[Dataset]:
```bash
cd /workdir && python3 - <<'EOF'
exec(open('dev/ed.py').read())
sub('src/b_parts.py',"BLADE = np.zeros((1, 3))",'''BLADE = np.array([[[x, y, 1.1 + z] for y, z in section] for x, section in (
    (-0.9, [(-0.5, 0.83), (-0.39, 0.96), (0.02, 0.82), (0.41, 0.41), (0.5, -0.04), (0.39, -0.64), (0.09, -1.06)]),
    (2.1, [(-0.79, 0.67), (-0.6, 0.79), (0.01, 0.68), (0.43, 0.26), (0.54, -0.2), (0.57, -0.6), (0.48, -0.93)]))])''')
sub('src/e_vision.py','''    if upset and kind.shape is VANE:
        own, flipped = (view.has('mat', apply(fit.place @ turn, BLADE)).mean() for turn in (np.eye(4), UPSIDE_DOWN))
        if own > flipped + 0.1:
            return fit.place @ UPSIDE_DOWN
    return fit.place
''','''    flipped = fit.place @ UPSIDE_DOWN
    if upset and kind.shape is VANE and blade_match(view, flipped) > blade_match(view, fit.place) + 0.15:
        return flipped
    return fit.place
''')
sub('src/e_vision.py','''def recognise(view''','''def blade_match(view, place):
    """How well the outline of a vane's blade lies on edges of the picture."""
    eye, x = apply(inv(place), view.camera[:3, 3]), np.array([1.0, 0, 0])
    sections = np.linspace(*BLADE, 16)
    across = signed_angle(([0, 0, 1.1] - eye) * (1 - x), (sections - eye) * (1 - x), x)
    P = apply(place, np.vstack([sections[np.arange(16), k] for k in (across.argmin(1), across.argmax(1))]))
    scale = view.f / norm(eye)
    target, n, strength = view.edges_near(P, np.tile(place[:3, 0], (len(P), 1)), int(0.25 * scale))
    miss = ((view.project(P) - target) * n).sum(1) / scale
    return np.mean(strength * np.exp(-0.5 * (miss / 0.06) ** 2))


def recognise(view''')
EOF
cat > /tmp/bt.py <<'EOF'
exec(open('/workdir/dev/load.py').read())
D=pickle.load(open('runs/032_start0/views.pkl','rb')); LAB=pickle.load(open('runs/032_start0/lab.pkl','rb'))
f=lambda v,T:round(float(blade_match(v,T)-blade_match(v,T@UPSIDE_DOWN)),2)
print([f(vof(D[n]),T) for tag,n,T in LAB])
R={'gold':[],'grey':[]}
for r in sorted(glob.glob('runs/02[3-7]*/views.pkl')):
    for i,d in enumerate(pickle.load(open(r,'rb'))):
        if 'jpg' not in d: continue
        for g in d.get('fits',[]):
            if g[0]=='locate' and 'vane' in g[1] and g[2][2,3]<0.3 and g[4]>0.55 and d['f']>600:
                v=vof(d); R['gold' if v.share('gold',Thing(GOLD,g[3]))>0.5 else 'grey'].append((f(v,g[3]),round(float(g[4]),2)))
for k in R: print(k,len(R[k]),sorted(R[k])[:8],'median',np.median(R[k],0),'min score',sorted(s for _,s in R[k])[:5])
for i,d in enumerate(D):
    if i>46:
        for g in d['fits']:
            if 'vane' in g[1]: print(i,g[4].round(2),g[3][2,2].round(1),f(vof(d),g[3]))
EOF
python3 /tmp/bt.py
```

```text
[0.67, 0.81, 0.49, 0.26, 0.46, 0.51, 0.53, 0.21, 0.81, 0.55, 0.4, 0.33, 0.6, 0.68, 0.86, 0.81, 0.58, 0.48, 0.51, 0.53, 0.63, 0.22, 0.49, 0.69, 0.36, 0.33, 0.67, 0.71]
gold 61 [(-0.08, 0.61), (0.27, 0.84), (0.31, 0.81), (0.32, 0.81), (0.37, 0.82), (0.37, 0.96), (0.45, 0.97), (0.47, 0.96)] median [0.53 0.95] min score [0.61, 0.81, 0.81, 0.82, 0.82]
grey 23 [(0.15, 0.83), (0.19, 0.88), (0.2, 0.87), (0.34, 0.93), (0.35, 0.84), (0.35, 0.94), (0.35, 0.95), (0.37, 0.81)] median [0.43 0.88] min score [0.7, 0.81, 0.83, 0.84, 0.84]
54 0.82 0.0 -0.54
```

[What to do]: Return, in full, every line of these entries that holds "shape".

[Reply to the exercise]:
sub('src/e_vision.py','''    if upset and kind.shape is VANE:
    if upset and kind.shape is VANE and blade_match(view, flipped) > blade_match(view, fit.place) + 0.15:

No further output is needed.